The biggest expense would be gone and only the half which are the bills is left.. I can't see the issue especially if only for a year or so.
He's worked hard to get this retirement which will pay off the mortgage and as you say seen some stuff... Cut him a break.
Or perhaps he should not pay it off and keep the money there to continue paying monthly so he appears to be contributing the same way you do...

Total non issue.

Silverbirchleaf · 10/01/2026 04:15

He can’t have his cake and eat it. If he’s having a sabbatical, then he becomes a stay-at-home-dad. If you’re working full time, he does the cleaning, cooking, childcare etc. , even if you continue to do the school runs.

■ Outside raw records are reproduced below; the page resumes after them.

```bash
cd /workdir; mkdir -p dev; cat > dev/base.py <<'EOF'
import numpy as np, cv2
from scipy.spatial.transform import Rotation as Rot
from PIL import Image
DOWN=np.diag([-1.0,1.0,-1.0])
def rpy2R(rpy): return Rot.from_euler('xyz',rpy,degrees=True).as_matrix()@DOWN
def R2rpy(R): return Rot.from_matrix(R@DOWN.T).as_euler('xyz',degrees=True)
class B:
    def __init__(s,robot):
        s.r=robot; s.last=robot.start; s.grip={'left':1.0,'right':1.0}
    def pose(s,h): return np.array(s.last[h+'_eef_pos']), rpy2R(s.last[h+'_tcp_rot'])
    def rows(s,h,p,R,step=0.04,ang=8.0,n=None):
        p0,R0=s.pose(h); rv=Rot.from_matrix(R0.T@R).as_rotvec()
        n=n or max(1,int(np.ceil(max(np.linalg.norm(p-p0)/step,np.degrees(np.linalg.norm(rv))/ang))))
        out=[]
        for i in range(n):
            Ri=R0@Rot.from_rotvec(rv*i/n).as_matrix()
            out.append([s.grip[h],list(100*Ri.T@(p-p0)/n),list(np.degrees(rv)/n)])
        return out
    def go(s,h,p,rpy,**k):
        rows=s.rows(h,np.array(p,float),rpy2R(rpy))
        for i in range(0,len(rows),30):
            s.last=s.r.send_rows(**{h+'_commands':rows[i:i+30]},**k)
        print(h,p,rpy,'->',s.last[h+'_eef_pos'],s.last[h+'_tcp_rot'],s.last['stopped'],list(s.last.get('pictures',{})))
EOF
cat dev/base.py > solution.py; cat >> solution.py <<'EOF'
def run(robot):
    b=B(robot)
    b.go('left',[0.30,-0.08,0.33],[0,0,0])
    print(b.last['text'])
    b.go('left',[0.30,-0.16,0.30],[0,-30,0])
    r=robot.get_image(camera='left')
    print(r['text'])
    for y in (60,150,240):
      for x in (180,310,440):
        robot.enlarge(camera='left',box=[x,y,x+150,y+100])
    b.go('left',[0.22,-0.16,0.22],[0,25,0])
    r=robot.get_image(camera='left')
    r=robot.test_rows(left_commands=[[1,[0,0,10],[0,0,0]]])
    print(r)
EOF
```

55 is no age to retire, and if he’s using his pension pot up now, what’s he going to live off in retirement?

What job does he plan to do after ‘retirement’? It’s not easy to fetch job when you’re older, especially after a year off. It took my dh several months recently to change jobs. Would an option be to get a part-time job?

(and I’d be miffed as well to be working when he swans around when you have young children, and at a young age).

ActiveTiger · 10/01/2026 04:22

Not sure why your miffed he isn't wasting the money he is paying your house off so you don't have to do it thus making it very fair for a while and you pay the bills. Your miffed because he won't be working while you will that's all lol

Rafting2022 · 10/01/2026 04:27

Seems madness to use all the lump sum at 55 - what happens for the next 30+ years?

Rosscameasdoody · 10/01/2026 04:29

FiveShelties · 10/01/2026 00:41

Who pays for food? Does the £100 cover rates, gas and electric etc?

Not understanding this. OP says they contribute £1k each. His £1k will stop after the £900 mortgage payments stop, leaving OP responsible for all household expenses.

HomeTheatreSystem · 10/01/2026 04:30

Have you been dividing the running of the household 50/50? It's great that you will be mortgage free ofc but it doesn't sound like the sort of job he'd have been able to do unless he had support at home or if not, had paid for FT live in nannies (in which case his income would have taken a huge hit and he'd likely not be where he is now financially.) So you need to also look at the household chores and tell him he needs to pick up more of those, school run included: your quality of life needs to change for the better too, not just his.

Scissor · 10/01/2026 04:33

Surely the lump sum will be the 25% he's allowed. Poster had already said he'll also have a pension coming in.
He's paid off the mortgage. That's a big burden lifted.
Alternatively he just has a year off and pays £1000 a month out of his pension and lump sum. He could do this and be very selfish with the rest of this money but he's choosing to give his family the security of an owned home with no mortgage.
You are 7 years younger. He was always going to retire before you.

MayAwayDay · 10/01/2026 04:34

One thing to consider is how he expects to pay his half of the bills when you retire. He can’t indefinitely stop paying bills. I’d be putting a timeline on it.

plus your marriage doesn’t sound like much of a partnership.

PandorasSockBox · 10/01/2026 04:45

I assume he still expects to eat and have clean clothes?
Will he be willing to take on more of the domestic work?

FiveShelties · 10/01/2026 04:45

Rosscameasdoody · 10/01/2026 04:29

Not understanding this. OP says they contribute £1k each. His £1k will stop after the £900 mortgage payments stop, leaving OP responsible for all household expenses.

OP says they combine 1000 per month which I took to read as they only put in 1000 between them. OP has clarified this in a later post to be contributing 1000 each.